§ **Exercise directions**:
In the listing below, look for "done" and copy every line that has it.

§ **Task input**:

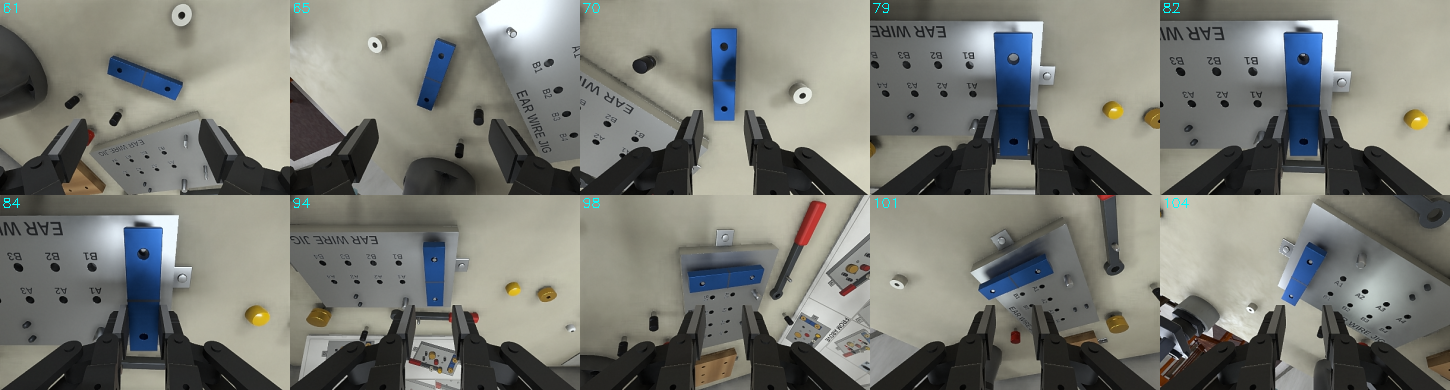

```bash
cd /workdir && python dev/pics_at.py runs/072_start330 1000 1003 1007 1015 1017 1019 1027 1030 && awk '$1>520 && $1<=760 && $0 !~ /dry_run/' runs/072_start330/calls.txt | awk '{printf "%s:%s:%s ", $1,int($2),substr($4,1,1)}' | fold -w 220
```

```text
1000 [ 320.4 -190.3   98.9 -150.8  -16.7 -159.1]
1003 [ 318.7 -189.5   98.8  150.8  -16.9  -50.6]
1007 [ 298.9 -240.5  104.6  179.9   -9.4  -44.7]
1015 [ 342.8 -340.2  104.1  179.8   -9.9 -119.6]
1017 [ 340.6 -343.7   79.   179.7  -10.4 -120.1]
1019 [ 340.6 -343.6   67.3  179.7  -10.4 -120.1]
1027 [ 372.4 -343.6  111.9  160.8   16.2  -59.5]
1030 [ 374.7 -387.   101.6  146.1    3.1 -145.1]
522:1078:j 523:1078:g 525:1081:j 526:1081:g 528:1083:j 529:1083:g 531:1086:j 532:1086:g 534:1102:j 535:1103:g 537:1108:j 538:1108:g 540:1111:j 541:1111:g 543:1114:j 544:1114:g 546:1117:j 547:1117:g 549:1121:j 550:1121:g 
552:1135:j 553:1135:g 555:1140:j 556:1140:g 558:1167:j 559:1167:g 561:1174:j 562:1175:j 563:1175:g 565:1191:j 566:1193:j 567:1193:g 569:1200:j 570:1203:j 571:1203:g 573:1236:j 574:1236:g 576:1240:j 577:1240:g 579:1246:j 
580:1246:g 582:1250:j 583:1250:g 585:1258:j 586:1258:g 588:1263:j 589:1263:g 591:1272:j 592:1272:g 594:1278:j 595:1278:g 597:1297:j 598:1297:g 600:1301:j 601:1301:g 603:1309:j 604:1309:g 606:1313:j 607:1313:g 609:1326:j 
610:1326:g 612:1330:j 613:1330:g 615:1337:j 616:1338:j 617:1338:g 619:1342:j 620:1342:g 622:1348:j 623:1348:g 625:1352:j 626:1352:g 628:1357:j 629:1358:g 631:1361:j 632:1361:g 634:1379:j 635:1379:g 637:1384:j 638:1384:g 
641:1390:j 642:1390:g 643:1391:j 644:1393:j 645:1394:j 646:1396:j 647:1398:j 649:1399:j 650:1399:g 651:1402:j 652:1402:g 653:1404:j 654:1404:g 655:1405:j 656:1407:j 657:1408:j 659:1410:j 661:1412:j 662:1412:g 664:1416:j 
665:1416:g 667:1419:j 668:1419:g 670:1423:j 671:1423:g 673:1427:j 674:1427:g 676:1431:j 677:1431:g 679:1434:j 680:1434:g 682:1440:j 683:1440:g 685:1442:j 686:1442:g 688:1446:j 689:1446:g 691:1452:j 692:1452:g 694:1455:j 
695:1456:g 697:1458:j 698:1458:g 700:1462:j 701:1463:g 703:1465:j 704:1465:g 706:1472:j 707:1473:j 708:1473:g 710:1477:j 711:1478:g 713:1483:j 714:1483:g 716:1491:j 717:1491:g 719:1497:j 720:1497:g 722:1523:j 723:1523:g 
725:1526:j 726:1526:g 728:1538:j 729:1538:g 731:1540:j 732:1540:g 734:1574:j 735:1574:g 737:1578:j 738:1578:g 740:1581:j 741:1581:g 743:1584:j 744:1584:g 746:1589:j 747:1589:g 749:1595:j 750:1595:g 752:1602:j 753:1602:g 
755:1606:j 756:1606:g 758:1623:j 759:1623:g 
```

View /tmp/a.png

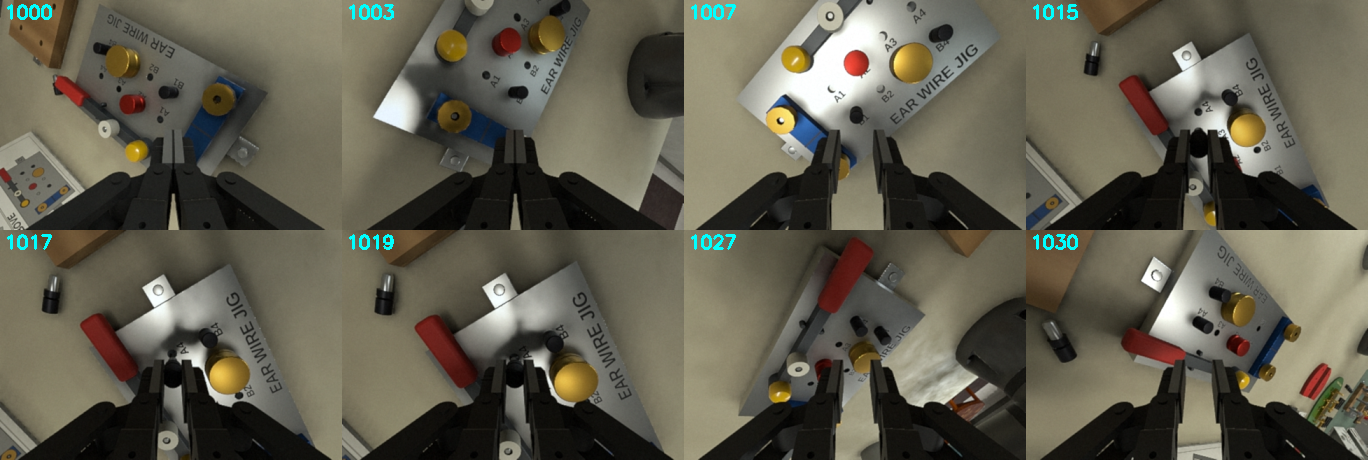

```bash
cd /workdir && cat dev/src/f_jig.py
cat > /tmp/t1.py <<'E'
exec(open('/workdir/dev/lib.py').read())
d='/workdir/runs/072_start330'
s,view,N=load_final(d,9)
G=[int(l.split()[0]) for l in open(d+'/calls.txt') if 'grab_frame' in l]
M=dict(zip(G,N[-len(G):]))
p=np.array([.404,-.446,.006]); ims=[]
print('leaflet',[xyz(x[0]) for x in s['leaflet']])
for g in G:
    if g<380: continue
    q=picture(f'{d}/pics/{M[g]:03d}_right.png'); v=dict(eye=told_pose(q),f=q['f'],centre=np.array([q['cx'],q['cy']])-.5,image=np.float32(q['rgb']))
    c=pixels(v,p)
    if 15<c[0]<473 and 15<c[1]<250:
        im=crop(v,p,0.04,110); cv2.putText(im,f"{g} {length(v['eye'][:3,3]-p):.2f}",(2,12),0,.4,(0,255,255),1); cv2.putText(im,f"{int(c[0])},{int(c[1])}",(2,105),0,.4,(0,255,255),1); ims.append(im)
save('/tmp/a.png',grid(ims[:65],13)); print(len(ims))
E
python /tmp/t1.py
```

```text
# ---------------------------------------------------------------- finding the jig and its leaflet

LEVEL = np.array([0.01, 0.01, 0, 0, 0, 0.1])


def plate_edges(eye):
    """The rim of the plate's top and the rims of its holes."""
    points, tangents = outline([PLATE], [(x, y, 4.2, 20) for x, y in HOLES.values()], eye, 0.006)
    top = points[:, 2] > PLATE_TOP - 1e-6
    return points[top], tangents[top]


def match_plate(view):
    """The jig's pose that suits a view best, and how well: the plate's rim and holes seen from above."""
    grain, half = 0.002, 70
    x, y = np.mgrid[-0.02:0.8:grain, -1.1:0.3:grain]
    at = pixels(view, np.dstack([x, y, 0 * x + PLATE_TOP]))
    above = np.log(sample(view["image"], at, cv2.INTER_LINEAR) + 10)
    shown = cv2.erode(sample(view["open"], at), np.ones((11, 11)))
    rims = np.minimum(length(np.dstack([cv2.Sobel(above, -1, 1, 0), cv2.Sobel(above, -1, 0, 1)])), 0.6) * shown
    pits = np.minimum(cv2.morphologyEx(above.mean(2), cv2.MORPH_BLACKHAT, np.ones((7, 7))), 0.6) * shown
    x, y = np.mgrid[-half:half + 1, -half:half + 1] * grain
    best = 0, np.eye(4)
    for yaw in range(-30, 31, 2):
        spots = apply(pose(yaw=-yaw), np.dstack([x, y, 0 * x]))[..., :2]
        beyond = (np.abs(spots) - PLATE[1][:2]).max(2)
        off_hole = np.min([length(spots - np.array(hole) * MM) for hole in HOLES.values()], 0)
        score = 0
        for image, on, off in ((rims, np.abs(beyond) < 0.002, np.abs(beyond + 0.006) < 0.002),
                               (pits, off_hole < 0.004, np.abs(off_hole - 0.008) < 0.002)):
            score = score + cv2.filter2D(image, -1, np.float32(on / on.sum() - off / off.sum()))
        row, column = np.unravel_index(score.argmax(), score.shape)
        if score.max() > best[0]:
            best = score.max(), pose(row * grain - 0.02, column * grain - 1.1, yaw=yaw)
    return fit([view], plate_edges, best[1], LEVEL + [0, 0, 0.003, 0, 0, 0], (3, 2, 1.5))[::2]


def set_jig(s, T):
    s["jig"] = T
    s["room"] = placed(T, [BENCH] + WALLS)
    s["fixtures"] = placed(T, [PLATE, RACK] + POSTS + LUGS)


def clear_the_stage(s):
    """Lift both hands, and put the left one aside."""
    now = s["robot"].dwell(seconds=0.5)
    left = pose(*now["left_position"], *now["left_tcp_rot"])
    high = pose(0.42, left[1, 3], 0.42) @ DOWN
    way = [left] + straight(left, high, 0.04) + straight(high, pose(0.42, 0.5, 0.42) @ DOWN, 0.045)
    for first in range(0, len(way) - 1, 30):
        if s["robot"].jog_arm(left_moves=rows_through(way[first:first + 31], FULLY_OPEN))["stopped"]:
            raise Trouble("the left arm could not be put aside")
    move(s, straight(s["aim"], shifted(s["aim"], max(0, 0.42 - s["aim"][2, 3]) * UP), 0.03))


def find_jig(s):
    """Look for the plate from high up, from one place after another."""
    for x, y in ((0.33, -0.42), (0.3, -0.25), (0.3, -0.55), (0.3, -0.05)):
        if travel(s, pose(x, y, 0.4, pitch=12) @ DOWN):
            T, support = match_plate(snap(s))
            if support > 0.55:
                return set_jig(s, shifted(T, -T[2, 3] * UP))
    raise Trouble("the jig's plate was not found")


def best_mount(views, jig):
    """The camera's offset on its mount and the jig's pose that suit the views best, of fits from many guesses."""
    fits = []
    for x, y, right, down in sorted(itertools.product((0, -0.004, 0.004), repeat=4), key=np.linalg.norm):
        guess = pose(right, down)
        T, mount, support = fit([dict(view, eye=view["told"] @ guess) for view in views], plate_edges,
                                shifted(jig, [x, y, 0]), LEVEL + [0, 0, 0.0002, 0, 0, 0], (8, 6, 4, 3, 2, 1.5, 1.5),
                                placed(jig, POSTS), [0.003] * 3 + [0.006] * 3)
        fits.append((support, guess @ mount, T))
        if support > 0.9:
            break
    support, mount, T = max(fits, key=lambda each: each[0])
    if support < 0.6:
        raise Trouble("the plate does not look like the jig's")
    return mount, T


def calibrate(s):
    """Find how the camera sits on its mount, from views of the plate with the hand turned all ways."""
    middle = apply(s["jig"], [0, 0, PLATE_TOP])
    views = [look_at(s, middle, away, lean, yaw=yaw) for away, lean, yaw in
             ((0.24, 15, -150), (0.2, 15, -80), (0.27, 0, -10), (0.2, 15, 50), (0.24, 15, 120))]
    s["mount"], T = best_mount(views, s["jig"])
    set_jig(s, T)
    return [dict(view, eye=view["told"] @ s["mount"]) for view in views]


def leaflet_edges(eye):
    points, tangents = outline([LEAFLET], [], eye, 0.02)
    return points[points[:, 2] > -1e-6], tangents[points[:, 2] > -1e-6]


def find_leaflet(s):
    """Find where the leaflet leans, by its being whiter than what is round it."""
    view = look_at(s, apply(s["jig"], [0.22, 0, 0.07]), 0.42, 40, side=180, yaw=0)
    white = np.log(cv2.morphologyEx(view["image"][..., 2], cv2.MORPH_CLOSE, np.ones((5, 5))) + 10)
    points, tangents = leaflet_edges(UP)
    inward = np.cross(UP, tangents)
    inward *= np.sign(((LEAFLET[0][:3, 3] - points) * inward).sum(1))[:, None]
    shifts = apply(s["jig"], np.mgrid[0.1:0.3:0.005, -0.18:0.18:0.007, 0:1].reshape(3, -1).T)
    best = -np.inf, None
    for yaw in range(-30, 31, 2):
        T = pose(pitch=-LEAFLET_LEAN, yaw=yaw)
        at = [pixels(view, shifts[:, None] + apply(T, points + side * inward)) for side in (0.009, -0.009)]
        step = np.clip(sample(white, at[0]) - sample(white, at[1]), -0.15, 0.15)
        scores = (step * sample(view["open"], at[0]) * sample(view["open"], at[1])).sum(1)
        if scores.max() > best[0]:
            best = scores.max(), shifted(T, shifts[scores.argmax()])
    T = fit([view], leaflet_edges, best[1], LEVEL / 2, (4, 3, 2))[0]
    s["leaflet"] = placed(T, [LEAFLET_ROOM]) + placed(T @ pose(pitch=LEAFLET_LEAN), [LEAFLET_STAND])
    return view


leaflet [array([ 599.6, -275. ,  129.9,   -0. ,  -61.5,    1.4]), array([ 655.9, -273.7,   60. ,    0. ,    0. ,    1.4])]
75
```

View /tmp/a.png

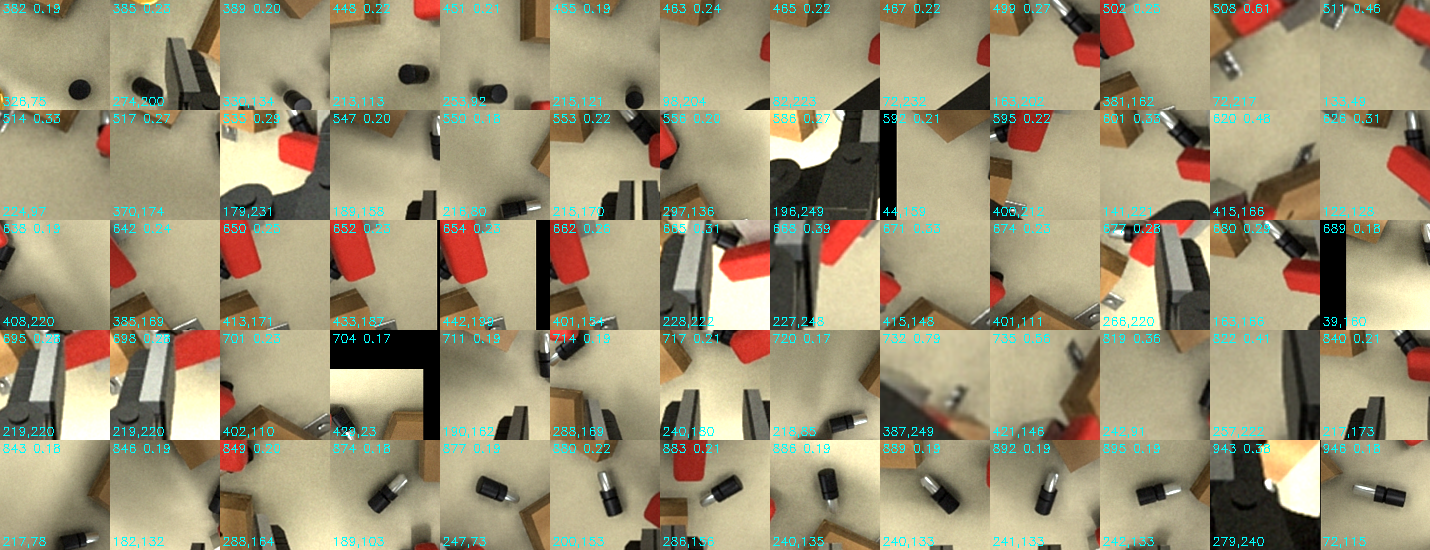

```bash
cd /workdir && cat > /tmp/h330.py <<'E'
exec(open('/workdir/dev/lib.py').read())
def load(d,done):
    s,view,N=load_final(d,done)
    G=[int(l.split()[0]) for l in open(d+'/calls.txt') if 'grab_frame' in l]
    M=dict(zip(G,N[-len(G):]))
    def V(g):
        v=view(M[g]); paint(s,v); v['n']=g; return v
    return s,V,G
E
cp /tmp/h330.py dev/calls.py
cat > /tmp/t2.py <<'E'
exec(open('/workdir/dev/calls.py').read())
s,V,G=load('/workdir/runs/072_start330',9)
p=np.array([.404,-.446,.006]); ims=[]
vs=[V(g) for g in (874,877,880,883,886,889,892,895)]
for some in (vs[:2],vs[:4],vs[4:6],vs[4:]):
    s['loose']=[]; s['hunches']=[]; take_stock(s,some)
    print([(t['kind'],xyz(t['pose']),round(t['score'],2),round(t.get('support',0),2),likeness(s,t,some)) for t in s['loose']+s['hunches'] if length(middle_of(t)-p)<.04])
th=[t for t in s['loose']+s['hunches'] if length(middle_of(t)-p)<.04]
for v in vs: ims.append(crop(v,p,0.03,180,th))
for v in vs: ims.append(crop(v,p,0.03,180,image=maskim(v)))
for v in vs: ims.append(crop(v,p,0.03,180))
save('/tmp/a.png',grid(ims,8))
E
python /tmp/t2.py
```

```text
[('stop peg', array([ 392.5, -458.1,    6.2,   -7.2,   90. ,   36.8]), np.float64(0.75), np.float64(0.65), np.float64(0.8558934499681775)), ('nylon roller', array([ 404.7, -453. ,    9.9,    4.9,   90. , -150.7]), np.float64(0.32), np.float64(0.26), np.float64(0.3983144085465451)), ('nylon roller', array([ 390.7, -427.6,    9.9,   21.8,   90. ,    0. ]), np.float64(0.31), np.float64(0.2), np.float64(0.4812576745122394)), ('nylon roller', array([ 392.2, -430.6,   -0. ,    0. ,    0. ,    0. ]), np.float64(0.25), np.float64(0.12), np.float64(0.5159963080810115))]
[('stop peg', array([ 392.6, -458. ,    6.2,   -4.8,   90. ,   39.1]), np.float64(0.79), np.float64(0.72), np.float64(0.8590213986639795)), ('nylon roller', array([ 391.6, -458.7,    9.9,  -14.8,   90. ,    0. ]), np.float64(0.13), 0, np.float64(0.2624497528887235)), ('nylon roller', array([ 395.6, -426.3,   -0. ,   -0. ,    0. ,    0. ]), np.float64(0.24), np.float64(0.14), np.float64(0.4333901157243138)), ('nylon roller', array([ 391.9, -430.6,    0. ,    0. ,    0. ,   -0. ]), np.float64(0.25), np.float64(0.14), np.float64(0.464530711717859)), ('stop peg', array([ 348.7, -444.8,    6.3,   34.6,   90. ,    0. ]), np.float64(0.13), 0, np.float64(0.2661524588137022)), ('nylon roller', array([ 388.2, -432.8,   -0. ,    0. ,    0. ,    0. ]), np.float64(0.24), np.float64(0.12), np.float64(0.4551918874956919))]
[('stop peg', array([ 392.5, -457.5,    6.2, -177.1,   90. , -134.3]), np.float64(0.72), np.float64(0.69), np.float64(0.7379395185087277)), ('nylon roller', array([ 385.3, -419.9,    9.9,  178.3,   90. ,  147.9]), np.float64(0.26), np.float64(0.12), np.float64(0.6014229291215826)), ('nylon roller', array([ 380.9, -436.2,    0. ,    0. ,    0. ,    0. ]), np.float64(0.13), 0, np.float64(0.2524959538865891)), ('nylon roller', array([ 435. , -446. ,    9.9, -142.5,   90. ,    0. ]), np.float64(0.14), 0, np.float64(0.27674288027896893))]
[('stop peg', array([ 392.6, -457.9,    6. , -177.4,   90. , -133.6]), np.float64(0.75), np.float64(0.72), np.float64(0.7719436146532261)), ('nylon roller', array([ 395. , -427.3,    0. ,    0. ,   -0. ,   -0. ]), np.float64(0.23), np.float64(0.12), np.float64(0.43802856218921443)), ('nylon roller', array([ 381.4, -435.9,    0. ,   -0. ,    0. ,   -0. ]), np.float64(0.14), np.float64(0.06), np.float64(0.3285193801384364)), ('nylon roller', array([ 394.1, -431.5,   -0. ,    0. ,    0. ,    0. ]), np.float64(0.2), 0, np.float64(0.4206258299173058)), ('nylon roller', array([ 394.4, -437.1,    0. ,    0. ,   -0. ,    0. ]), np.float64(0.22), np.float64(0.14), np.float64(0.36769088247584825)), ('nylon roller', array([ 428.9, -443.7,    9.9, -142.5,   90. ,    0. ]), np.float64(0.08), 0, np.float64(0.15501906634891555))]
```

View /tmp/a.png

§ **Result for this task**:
def load(d,done):
    s,view,N=load_final(d,done)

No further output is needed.